Since Cleve Hill, 10 more solar Nationally Significant Infrastructure Projects have entered the planning system and just as many could be made public in 2022, according to Phillips, including an up to 1,200-MW site in the Midlands.

The national planning process takes about three years, compared to 12-18 months at a local level. BayWa r.e. started development on Oaklands Farm in late 2020 and filed its scoping information in August. It plans to submit its full planning application in the third quarter of 2022 and does not expect a decision until January 2024.

The company is "actively lobbying" the government to streamline the NSIP process, Milligan said.

SNL Image

BayWa r.e.'s 175-MWp Don Rodrigo project near Seville, Spain, is one of the largest solar parks built in Europe to date. Developers in the U.K. are planning projects more than double the size.
Source: BayWa r.e. AG

Mobilizing capital

It might be early days, but developers are already signing up big-money investors to help finance their projects.

Low Carbon Ltd., which is developing the 500-MW Gate Burton project in Lincolnshire, recently announced a global renewables partnership with Massachusetts Mutual Life Insurance Co., while Island Green Power has partnered separately with Foresight Group Holdings Ltd. and Royal Dutch Shell PLC on U.K. solar development.

"These kind of projects will lead to a step change in the [U.K. solar] market," Ross Driver, a director in Foresight's sustainable real assets division, said in an interview.

For most projects, it is too early to say what their income streams will look like. For a start, all plan to boost their business cases by co-locating battery storage, allowing them to conserve power and sell it to the grid at times of high demand.

Certain projects may opt to pursue a merchant business model, deriving their revenue from the wholesale power market. Others may compete for contracts for difference in the U.K. government's auction program or sign up corporate buyers for the electricity. Some may pursue two or three of those options simultaneously.
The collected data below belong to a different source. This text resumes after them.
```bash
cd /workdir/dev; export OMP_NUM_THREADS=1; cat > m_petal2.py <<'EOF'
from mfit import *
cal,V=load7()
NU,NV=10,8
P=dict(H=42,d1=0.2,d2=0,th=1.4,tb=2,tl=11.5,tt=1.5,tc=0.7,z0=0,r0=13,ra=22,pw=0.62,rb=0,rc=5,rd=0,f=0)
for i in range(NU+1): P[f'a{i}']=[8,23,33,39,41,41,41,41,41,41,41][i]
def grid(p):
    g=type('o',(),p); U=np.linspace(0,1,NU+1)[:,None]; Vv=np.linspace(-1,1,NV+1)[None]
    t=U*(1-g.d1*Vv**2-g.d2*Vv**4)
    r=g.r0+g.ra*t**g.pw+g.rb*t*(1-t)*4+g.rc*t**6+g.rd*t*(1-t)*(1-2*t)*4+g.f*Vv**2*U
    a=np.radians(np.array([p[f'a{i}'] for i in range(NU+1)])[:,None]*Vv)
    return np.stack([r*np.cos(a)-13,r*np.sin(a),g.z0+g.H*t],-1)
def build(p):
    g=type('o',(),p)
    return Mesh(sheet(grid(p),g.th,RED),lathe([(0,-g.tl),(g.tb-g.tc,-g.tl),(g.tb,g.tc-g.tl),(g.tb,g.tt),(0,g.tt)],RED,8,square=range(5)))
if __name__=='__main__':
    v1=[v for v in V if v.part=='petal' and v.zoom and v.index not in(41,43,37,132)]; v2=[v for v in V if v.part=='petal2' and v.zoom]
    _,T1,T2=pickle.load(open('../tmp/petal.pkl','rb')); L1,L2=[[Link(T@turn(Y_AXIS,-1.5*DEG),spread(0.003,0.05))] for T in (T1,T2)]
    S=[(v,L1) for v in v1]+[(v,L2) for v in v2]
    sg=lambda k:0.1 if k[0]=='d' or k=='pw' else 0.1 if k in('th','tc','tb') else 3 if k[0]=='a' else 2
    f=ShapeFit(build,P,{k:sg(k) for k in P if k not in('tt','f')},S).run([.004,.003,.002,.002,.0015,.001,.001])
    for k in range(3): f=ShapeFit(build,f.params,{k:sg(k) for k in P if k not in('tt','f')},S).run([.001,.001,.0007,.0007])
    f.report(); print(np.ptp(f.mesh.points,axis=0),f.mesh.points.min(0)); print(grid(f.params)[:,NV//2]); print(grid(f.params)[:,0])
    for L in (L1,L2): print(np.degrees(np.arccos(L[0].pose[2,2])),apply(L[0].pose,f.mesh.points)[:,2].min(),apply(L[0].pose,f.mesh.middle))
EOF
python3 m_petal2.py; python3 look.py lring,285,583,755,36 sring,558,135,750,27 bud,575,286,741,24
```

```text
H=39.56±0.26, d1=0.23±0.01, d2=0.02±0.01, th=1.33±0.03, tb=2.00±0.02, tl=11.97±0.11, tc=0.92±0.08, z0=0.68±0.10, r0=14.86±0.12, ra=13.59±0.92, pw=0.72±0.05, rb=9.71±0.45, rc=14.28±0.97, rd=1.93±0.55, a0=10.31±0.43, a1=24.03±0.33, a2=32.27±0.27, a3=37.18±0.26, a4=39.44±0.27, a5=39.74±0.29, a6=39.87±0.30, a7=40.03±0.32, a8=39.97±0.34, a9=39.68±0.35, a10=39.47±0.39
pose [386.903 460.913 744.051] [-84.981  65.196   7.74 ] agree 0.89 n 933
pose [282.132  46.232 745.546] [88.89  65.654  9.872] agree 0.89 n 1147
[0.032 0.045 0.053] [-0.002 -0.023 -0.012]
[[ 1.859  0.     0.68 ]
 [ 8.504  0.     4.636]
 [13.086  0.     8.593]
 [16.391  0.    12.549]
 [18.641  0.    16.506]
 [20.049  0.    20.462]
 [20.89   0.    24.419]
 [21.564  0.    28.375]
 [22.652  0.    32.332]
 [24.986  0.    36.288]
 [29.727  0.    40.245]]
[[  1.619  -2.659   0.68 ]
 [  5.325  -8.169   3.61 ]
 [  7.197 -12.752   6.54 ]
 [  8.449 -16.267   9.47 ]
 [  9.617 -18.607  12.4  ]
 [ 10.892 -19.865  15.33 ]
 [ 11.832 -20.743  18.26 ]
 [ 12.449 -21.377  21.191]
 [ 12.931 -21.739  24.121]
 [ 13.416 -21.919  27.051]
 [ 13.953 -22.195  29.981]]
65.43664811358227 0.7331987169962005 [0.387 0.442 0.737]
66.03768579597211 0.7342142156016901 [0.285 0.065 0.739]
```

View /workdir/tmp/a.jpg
Investment manager Quinbrook Infrastructure Partners Pty. Ltd., which purchased Cleve Hill in September, is seeking to take advantage of the wave of enthusiasm in the corporate world for renewable power, according to Rory Quinlan, the company's co-founder and managing partner. Quinbrook is already in discussions with potential off-takers and will also look at contracts for difference, Quinlan said in an interview.

"We are an infrastructure investor, and we look to de-risk our projects by having [off-take] contracts there," he added. Construction on Cleve Hill is scheduled to start next summer.

SNL Image

'Subjective and emotive'

The planned projects will span vast swathes of land in the British countryside. The 500-MW Sunnica Energy Farm, for instance, will be built across more than 2,600 acres.

While the sheer scale of the developments is a cause of contention in some communities, renewables in Britain have come up against so-called "nimbys" — for "not in my backyard" — for as long as the industry has existed.

"It's a very subjective and emotive topic," Phillips said about the issue of local opposition, adding that the main argument has shifted from visual impact to the loss of agricultural land. Developers, therefore, tend to select sites that are unsuitable for farming, or barely arable fields that have historically required high levels of fertilization, Phillips said.

Still, the issue of size remains a key discussion point. Larger projects mean more stakeholders are heard during a more protracted planning process, and connections to the transmission grid are more costly than the typical distribution grid connections.

But while solar developers are entering uncharted territory in building projects of this scale in the U.K., solar by definition is "modular," BayWa r.e.'s Milligan said. "It's really just additional laboring and time," he said.

As such, there are hopes that the projects will help usher in a new era of solar development in the U.K., which has plateaued since the government started removing subsidies for the technology in 2015.

"Subsidy-free solar ... will become as competitive as subsidized solar was before," Foresight's Driver said. "The question [that] remains is, where is the saturation point?"